I still call myself an "evangelical" (to the chagrin of my wife and many in my own family), but the white evangelicals who have become White Christian Nationalists can no longer honestly call themselves that. This is not just another political debate, but an urgent theological one, which many of us are ready to have. It is time to be driven by our theology again, and not by conservative right-wing Republican politics, or by white identity politics, or any other kind of politics--left or right. As I always advise my students, “Don’t go right. Don’t go left. Go deeper.”
It's time to have our faith shape our politics and not the other way around.
Hey Jim, you are a braver man than I am. I deleted the tag "evangelical" many years ago when I became a member of the Episcopal denomination.
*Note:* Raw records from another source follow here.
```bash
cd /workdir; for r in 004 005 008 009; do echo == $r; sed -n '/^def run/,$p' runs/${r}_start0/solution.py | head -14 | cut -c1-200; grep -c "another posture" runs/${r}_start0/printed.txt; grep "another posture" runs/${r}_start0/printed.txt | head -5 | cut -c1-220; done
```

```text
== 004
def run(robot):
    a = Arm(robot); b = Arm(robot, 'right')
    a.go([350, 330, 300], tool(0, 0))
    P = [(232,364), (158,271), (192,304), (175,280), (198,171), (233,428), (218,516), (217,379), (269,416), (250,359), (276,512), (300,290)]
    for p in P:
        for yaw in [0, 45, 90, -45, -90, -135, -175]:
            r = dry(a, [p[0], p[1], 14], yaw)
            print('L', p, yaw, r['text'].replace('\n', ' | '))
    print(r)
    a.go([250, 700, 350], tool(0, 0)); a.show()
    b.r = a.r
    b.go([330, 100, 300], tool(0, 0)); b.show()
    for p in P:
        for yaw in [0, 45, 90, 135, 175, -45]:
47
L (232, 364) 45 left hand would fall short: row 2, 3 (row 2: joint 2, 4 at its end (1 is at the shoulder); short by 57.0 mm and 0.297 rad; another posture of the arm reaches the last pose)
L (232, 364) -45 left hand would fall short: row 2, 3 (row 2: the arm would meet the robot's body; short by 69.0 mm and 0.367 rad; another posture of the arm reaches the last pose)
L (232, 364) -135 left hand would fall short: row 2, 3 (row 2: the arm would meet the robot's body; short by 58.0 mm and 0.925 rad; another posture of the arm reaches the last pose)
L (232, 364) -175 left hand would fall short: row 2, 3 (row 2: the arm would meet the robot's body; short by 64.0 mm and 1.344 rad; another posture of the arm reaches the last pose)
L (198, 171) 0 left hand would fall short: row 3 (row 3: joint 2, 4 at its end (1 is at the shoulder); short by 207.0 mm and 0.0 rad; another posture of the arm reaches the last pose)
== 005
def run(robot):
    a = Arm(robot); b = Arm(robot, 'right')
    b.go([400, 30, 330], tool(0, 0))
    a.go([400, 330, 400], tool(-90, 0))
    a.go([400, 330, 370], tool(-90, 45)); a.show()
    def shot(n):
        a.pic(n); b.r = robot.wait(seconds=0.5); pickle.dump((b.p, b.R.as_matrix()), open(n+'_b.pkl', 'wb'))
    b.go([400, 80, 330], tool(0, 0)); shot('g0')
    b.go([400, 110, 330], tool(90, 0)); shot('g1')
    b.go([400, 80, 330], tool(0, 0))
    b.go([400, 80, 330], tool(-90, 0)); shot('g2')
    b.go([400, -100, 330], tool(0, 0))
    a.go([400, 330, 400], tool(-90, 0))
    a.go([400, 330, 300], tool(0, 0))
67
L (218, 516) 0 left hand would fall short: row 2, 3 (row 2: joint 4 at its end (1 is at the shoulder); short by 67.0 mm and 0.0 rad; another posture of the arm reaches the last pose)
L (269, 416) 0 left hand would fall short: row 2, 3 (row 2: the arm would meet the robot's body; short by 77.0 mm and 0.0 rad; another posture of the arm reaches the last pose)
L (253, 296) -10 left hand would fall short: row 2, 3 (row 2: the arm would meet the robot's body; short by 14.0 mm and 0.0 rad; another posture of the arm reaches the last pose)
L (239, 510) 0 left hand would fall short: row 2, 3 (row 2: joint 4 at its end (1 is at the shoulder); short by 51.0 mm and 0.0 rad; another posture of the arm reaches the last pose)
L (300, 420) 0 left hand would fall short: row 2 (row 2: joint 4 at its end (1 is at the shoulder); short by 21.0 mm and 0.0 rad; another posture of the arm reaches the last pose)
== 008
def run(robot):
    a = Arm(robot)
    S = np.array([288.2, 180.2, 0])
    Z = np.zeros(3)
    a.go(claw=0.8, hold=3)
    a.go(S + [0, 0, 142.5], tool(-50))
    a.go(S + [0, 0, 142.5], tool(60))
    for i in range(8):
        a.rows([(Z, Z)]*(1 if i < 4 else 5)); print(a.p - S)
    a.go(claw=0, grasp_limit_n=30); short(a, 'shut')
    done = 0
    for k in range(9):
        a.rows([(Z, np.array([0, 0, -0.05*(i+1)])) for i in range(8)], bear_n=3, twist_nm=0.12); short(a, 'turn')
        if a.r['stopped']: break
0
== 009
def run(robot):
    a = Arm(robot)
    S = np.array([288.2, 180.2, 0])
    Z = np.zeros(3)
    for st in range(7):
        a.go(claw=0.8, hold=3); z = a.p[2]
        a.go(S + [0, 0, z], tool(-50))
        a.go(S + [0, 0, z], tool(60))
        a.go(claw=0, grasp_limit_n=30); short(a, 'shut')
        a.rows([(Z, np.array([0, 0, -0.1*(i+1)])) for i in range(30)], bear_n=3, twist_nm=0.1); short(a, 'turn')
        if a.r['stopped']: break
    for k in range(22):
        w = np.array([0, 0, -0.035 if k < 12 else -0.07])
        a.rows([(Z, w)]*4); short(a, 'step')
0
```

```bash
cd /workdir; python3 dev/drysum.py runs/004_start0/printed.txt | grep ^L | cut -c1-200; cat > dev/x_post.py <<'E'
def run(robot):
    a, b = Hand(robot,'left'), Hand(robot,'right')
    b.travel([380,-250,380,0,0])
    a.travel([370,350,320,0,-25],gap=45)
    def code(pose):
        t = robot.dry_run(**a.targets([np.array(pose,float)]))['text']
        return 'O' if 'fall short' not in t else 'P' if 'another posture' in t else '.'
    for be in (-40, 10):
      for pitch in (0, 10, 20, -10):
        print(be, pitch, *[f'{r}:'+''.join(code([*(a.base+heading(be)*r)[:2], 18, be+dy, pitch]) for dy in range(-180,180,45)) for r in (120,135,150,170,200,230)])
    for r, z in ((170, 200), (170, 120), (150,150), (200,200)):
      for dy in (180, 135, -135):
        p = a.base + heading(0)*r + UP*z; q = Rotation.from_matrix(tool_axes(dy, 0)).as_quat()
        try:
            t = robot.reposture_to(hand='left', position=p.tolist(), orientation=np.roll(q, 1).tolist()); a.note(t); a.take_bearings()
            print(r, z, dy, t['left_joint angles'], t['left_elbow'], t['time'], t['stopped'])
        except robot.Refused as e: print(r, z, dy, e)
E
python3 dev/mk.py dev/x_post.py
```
Very important also was my research that showed that the concept of "inerrancy" was not only a wrong understanding of a biblical perspective on the Scripture and revelation but it was also historically unknown. Finally there are some basic theological concepts about being evangelical which were also inaccurate. So I have to move out of "evangelicalism" and into an ecumenical understanding of Christian faith. Rolling, Roy M Carlisle
Jim, your stance and spot on description of your Christian theology mirrors my own. I have never referred to myself as evangelical, but simply Christian. And, as you so correctly point out, our Christian teaching means we embrace people of every race and nationality and fight to uphold Jesus' vision for all people reconciled in him. Thank you for this short but very profound piece.